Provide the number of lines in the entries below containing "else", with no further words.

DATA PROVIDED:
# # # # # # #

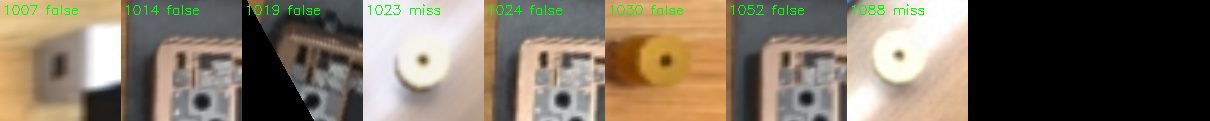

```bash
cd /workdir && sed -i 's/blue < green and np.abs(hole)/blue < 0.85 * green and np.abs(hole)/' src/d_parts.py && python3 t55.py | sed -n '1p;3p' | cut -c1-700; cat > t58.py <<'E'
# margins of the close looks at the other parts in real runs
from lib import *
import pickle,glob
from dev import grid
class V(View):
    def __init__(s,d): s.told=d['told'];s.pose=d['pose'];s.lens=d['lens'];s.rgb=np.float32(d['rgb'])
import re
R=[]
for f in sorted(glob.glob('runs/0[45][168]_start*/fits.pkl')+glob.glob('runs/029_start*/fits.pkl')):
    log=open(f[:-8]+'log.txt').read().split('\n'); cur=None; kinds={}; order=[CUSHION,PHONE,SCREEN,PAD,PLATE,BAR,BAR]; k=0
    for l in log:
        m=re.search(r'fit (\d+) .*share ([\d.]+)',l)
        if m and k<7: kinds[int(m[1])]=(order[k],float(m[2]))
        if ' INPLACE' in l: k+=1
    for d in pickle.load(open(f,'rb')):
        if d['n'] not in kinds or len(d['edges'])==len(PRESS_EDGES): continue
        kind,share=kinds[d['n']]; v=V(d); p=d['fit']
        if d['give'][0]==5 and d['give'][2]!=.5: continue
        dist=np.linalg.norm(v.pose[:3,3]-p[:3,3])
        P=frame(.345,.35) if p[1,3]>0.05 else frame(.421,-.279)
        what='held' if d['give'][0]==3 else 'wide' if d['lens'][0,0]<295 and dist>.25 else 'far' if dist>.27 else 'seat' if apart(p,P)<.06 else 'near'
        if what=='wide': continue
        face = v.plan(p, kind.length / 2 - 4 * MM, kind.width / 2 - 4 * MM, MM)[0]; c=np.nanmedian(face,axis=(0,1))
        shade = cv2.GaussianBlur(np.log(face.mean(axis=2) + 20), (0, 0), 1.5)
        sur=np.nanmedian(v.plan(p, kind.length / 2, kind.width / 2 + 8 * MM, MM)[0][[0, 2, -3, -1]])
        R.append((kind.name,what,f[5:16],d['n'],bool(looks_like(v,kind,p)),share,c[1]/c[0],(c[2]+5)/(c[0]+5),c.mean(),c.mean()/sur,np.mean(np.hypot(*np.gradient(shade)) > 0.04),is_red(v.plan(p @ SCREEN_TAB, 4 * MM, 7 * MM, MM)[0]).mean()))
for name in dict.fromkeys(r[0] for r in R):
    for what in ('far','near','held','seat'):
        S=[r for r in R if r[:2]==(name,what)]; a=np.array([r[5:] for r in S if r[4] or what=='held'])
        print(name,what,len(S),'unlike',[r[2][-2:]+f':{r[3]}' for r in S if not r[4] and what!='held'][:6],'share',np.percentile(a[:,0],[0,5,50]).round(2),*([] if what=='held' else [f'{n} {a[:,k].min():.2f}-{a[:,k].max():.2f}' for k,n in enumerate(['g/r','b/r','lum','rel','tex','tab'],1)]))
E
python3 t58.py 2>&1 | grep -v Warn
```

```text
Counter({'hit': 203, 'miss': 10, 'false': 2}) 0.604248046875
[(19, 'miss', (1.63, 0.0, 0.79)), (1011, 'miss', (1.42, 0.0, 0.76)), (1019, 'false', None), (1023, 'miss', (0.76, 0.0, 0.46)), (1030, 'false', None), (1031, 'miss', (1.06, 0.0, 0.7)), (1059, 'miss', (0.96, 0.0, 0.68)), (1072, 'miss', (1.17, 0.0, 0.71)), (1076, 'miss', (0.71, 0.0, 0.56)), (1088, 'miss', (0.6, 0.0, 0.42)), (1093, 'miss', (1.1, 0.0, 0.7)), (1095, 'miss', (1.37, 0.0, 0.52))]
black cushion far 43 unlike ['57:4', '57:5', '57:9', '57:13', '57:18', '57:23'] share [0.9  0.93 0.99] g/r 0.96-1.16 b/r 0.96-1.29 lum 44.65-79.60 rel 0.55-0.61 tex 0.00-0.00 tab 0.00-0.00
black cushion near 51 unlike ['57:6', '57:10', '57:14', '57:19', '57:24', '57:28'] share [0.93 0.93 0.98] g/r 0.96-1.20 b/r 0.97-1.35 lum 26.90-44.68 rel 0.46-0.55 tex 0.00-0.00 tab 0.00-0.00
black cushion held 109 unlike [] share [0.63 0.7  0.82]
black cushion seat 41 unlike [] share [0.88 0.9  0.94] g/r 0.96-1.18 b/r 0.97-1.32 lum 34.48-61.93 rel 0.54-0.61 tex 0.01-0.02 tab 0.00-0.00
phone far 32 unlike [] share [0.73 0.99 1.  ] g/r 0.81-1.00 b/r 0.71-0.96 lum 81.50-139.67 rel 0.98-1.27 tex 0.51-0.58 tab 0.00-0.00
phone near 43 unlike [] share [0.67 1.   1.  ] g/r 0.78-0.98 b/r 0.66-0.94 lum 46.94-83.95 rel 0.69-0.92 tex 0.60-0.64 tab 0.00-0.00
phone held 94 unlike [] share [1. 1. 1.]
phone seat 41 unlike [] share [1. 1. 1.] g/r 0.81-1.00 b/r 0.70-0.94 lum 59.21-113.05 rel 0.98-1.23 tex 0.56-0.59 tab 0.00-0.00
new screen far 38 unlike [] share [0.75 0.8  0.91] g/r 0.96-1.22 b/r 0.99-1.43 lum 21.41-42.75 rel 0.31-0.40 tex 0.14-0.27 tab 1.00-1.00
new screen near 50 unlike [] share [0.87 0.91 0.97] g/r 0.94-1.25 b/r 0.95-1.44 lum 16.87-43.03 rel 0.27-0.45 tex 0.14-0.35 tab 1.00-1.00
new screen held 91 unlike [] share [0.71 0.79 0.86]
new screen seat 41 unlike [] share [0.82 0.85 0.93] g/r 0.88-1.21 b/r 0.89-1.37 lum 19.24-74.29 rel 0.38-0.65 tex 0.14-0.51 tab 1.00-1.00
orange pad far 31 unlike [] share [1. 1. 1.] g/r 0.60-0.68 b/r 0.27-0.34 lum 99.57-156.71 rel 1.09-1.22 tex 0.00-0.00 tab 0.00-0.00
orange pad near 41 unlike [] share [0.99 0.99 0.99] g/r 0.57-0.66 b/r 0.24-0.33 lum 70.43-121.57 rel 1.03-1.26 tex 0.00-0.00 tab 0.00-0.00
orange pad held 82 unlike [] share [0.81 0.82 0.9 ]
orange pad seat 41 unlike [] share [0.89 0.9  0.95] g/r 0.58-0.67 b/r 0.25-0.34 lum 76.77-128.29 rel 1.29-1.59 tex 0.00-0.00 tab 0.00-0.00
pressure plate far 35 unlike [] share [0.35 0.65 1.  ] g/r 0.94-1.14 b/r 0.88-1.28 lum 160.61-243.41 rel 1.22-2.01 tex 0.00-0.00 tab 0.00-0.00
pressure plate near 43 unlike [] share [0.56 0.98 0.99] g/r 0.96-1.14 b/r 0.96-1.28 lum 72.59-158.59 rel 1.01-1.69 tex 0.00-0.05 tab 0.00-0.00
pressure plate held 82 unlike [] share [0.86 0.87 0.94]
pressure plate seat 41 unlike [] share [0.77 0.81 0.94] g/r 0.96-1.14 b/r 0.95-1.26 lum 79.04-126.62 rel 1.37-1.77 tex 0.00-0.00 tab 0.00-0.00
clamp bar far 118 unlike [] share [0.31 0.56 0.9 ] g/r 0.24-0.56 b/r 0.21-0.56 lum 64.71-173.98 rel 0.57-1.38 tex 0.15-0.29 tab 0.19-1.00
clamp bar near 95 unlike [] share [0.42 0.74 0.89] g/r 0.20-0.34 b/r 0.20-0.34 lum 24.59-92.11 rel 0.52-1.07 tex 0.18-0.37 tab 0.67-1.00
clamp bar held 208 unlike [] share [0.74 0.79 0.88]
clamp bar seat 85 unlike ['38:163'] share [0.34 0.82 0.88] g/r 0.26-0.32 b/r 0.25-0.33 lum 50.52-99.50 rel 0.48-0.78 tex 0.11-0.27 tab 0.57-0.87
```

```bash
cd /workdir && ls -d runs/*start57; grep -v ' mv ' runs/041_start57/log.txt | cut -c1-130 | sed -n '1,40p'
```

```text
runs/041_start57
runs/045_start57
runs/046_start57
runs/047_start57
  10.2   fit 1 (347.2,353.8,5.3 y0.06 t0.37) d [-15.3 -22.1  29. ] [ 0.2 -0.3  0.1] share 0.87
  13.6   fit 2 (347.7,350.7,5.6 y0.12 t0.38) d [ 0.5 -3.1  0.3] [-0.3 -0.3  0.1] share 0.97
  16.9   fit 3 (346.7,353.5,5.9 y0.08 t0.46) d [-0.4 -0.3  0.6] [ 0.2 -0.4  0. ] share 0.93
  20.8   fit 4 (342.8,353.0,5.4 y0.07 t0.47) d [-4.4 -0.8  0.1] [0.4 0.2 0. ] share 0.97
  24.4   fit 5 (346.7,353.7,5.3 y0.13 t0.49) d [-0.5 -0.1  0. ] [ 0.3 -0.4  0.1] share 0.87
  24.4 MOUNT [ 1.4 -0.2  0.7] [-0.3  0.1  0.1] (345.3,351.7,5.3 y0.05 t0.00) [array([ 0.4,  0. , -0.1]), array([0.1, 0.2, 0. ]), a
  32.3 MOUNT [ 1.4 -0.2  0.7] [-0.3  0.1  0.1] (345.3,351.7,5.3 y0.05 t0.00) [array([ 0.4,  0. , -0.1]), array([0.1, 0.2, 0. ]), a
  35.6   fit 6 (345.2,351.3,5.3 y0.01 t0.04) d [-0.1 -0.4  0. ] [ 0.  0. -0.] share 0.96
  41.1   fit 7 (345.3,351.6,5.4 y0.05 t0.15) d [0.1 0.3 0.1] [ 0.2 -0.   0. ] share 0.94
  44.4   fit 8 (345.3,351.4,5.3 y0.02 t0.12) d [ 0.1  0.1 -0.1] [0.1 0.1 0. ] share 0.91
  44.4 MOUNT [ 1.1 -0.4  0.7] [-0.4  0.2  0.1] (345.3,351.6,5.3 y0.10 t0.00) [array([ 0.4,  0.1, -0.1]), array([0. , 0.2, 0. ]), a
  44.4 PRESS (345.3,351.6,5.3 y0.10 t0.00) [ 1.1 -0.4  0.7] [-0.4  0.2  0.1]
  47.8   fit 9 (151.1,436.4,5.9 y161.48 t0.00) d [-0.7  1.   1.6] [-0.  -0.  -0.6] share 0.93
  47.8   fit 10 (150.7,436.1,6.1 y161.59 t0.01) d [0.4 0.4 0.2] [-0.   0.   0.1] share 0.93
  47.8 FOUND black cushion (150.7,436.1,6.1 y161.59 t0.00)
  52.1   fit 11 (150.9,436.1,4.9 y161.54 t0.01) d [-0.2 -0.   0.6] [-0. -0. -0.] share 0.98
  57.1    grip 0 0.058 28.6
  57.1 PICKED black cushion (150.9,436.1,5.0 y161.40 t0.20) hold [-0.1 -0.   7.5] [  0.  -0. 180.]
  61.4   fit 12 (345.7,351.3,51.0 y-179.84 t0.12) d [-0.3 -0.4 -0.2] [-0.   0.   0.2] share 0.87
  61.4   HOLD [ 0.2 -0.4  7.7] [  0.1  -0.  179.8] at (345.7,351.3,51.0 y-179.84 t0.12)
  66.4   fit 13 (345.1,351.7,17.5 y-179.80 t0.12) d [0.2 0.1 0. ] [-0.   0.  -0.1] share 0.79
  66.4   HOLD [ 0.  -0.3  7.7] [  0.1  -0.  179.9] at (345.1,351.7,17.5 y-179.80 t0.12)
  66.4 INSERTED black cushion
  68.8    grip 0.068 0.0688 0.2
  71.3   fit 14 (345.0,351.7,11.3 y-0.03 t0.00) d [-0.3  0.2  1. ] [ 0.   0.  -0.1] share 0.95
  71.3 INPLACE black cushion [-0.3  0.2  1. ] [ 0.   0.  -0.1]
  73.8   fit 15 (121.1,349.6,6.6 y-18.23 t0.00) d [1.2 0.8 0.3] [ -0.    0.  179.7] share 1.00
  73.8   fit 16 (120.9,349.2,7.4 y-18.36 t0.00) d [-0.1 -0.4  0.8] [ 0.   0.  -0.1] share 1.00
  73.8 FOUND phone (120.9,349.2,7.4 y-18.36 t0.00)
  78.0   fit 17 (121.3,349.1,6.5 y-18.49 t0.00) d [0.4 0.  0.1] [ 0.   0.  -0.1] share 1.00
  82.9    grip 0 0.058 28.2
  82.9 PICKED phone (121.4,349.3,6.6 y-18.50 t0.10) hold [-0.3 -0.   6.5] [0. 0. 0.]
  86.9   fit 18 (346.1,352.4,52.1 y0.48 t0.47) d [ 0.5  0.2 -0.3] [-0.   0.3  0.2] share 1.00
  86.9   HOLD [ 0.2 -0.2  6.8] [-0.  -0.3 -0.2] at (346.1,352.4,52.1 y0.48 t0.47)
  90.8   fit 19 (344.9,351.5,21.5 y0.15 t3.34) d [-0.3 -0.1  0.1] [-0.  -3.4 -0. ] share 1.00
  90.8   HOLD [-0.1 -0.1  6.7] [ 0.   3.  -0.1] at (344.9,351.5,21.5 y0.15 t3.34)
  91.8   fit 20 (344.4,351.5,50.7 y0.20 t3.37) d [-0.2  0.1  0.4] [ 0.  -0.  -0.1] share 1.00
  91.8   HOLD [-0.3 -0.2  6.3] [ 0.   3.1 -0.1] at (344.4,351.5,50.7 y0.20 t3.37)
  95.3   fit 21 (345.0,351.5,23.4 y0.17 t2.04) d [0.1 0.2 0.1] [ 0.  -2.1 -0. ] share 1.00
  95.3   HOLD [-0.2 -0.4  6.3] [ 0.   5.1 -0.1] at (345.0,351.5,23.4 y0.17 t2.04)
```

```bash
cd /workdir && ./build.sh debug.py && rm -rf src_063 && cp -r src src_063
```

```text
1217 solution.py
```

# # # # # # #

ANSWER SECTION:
3